Он задумчиво хмыкнул.

— Тогда окажи мне любезность, и больше так не делай, — его голос налился силой и надломился.

— Не буду, честно, — она слабо рассмеялась, всё ещё с трудом веря, что очередная глава кончилась, а её не выкинули за борт. — Я уже всё сделала.

Мастер Ян обвинительно ткнул в неё пальцем. Сказал строго:

— Тебе не дано знать, что ещё предстоит. Достаточно этой… этой надменности.

— Я не буду вас больше так пугать, — мягко ответила ему Альда. Взяла за руку, сплошь покрытую морщинами.

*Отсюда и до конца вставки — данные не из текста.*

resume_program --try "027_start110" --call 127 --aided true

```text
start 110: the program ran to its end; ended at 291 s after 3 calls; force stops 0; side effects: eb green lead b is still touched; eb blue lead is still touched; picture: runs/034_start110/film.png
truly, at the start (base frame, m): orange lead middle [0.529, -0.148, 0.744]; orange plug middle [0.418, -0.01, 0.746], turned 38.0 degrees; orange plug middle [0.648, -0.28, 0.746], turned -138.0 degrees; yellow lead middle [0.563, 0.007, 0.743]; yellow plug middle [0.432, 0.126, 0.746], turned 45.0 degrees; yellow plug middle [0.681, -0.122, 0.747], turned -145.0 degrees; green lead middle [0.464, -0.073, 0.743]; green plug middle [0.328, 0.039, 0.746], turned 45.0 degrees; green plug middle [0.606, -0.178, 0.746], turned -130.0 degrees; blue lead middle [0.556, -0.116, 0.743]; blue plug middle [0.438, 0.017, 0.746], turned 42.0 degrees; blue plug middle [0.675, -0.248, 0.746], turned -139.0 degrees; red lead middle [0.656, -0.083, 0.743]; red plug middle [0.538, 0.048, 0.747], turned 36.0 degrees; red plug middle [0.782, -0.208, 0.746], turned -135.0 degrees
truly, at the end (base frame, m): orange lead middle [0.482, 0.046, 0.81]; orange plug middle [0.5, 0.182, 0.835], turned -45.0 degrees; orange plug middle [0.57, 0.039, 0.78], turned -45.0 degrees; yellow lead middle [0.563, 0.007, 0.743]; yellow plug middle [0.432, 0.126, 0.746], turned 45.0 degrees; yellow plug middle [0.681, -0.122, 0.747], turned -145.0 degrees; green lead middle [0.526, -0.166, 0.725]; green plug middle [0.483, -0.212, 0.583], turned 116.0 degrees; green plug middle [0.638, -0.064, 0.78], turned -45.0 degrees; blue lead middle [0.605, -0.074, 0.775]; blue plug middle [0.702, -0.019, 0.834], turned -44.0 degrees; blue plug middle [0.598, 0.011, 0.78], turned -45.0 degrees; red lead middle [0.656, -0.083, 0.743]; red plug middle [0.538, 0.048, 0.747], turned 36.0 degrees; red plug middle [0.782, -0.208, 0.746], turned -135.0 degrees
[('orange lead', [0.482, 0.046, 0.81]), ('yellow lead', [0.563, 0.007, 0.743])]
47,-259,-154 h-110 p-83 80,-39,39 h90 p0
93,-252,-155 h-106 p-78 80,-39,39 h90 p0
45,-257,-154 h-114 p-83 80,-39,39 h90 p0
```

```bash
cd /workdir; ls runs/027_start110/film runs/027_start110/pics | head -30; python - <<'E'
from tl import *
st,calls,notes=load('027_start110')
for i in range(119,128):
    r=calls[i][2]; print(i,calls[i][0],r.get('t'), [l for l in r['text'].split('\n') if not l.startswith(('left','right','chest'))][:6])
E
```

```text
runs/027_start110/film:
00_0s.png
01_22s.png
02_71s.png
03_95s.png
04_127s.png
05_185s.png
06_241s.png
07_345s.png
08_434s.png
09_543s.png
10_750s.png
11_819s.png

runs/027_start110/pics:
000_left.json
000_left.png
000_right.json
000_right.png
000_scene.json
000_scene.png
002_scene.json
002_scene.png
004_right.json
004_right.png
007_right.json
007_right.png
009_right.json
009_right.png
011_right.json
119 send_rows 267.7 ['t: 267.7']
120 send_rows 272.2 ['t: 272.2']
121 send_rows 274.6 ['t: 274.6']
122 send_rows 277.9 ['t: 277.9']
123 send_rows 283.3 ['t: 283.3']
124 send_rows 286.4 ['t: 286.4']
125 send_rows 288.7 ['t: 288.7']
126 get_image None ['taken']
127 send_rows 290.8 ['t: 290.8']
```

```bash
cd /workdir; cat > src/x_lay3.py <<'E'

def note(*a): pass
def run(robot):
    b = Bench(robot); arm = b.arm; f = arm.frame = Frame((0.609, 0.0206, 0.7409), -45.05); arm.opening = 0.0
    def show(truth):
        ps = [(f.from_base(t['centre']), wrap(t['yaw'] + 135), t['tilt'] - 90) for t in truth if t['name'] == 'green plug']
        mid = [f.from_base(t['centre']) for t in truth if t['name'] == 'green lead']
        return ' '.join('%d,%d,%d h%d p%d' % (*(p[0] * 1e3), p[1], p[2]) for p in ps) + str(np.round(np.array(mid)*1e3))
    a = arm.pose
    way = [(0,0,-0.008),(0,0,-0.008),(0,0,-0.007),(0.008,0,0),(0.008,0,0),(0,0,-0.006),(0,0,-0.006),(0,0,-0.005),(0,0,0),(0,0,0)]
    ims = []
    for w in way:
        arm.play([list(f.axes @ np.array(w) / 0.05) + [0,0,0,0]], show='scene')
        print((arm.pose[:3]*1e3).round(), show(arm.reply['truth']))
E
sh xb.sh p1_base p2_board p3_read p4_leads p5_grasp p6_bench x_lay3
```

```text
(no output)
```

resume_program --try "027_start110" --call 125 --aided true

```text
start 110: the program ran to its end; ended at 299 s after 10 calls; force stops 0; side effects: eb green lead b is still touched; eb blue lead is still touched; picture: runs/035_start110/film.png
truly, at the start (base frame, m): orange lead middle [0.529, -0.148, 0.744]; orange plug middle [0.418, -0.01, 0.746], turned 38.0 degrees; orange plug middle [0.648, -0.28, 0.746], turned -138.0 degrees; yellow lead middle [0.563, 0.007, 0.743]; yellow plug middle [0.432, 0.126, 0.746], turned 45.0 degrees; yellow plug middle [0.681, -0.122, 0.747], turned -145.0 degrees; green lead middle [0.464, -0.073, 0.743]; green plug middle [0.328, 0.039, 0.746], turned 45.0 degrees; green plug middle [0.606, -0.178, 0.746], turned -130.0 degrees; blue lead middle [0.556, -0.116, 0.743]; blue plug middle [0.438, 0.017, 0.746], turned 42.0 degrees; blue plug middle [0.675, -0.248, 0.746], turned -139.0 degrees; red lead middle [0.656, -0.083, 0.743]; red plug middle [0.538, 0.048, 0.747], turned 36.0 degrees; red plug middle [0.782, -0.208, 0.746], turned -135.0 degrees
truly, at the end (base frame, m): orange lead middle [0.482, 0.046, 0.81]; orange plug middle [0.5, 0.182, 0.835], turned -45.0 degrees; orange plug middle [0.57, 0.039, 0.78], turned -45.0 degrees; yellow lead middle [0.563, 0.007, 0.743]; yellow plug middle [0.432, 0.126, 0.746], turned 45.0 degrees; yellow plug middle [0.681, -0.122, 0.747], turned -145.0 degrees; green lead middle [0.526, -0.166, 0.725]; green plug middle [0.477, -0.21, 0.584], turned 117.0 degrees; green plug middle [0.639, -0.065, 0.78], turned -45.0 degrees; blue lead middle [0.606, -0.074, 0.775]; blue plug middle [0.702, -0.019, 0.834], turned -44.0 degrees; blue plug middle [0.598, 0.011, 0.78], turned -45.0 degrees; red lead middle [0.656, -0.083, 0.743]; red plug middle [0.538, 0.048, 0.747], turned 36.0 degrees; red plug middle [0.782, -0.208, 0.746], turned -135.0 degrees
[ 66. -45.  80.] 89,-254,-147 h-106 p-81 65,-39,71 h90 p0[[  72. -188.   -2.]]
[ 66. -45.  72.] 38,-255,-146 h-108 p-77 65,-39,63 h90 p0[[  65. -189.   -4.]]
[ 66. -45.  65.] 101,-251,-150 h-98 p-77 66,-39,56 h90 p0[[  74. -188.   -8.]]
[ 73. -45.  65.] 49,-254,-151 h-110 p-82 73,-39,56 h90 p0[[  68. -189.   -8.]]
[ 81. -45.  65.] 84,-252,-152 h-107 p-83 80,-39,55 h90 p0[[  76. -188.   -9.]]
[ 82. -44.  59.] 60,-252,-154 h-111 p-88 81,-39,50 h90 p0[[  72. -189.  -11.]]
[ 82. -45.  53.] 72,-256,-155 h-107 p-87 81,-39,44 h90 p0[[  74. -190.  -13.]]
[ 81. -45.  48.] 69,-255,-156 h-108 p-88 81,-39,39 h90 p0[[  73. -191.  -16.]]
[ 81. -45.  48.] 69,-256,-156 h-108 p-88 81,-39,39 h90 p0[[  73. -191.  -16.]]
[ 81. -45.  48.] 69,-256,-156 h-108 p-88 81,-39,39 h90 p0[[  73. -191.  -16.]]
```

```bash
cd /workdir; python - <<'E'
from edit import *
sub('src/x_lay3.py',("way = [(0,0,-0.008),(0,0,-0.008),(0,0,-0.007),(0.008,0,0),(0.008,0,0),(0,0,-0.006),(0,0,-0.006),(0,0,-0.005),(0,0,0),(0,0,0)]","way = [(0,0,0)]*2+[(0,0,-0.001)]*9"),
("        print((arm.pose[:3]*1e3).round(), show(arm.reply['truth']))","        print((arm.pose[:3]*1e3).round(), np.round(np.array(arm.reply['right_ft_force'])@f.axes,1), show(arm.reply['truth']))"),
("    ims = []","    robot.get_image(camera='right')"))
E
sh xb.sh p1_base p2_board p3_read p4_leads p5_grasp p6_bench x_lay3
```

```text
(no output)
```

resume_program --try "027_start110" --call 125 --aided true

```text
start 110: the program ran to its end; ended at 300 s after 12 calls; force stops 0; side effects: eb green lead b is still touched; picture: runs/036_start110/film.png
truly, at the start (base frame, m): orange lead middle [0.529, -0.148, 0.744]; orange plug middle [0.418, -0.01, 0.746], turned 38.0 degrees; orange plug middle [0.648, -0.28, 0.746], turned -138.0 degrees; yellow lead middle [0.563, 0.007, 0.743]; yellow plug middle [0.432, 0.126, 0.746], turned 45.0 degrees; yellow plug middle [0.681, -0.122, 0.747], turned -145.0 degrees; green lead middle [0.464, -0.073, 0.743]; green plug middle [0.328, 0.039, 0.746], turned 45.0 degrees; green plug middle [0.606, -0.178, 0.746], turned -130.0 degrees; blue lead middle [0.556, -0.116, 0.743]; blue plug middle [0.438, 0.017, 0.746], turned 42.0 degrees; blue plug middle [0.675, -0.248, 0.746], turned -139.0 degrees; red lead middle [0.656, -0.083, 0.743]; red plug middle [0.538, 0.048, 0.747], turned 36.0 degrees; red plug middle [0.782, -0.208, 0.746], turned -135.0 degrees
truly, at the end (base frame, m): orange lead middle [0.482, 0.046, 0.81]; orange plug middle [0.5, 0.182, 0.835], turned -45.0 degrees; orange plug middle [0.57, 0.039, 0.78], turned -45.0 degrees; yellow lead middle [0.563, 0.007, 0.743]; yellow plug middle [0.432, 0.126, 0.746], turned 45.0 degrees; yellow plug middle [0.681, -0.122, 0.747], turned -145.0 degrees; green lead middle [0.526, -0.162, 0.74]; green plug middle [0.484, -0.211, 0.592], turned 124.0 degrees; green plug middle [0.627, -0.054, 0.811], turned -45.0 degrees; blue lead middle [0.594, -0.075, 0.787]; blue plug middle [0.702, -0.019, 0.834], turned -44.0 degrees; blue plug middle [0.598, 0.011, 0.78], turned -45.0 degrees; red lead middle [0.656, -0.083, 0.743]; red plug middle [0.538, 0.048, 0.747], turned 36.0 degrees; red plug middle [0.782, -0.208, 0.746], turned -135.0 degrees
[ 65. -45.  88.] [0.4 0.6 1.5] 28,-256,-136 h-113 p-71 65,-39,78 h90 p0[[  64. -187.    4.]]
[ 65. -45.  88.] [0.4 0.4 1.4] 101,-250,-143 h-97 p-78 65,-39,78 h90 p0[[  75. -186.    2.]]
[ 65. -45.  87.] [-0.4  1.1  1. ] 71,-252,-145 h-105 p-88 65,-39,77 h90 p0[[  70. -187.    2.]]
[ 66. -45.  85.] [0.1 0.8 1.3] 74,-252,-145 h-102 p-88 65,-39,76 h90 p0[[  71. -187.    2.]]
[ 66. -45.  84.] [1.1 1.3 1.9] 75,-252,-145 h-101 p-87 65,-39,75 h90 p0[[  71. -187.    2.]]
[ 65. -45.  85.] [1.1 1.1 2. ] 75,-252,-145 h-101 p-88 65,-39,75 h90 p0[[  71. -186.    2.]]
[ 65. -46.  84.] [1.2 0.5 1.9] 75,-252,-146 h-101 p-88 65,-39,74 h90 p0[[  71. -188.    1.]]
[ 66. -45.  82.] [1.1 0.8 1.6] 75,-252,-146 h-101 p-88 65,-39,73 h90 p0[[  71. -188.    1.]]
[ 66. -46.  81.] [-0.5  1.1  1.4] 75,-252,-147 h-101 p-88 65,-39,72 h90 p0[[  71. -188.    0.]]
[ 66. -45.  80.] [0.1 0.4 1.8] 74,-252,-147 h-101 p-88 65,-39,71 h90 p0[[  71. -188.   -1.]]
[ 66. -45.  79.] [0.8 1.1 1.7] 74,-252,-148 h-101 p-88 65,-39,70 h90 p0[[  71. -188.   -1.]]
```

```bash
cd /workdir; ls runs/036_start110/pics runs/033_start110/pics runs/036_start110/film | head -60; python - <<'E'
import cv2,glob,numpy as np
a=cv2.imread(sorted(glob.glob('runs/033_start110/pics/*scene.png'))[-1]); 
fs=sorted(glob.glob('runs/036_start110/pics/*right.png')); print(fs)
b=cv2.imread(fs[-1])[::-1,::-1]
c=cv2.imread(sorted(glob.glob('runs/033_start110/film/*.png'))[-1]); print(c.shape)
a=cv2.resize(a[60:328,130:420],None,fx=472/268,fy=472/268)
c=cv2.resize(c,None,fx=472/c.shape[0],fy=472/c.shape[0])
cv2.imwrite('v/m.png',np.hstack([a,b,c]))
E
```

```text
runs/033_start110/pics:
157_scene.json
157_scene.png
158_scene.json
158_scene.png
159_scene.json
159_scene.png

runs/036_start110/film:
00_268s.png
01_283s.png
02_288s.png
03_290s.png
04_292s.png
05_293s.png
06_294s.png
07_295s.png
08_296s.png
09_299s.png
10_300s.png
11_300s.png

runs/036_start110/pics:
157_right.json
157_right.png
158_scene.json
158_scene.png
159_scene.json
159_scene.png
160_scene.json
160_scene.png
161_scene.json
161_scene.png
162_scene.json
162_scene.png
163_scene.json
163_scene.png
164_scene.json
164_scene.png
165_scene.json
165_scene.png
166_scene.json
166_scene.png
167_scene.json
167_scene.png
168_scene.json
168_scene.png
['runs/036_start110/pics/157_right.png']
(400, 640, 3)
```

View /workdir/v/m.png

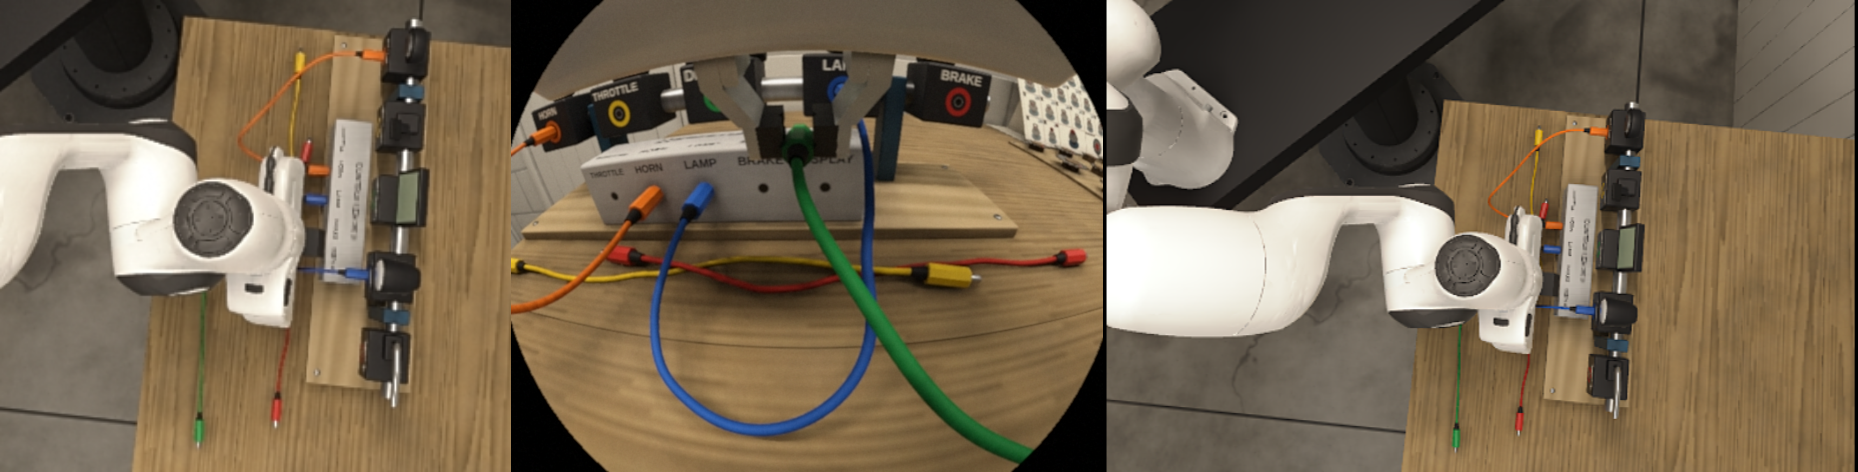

— Да, сделай такое одолжение, — долгую паузу спустя тихо отозвался её Мастер. — Не заставляй меня хоронить моих детей. Иначе я тебя никогда не прощу.

(…)

За месяц пребывания в лазарете из всех близких, друзей и просто хороших знакомых, к ней заходили проведать и поддержать все, все, кроме, почему-то, Квай-Гона. Это немного горчило. Точнее, ладно, это очень обижало — они ведь, всё-таки, были друг другу далеко не чужими. Но время шло, Энакин научился читать по слогам на Базовом и успешно влился в клан юнлингов, его мама улетела в Агрокорпус куда-то на Среднее Кольцо, Оби-Ван лишился косички и получил повышение в ранге, а Квинлан, которого Альда давно не видела, так и вовсе привёл с собой маленькую скромную Эйлу. О судьбе Мола Депа обмолвилась, что с ним занимаются психологи, и что он про своего Мастера мало что рассказал, потому что и сам практически ничего не знал — старший бейнит довольно быстро разорвал с ним связь и каким-то образом стёр любые воспоминания, связанные со своей личностью.

Мейс рассказал, что Палпатин стал канцлером.

Предстояло ещё много работы. Альда собиралась, немного отдохнув, начать отслеживать статус Камино на картах джедайского архива. Сомнений не оставалось — Сидиус наверняка решил разыграть предстоящую партию через Ксанатоса. Но сначала ей требовался отдых, хотя бы для чуть расшатанных нервов, чтобы разобраться с недавно пережитым. Требовались покой и медитация.

Она удивилась, обнаружив Квай-Гона в одном из пустынных коридоров, после выписки из лазарета. Выглядел он совсем неважно — налицо стресс и бессонница, одежда помята, и даже его волосы выглядели тускло.

— Давно не виделись, — слабо улыбнулась ему Альда, давя в себе желание подойти и крепко обнять. Она могла опять, ненароком и случайно, пустить слезу, вдохнув его хорошо знакомый запах, почувствовав вокруг себя родные руки.

— И это всё, что ты можешь сказать? — его голос звучал хрипло.

— Я соскучилась, — добавила она после короткой паузы.

Квай-Гон помотал головой.

— Ты… ты…

Судорожно похлопав себя по карманам, он извлёк оттуда смятую бумагу. Очень знакомую. У Альды сердце рухнуло в пятки. А, так вот кто нашёл.

— Ты собиралась вместо меня умереть! — мириад чувств блеснул в его глазах, в Силе ничего не отразилось. Он сжал кулаки, будто от чего-то себя едва сдерживая.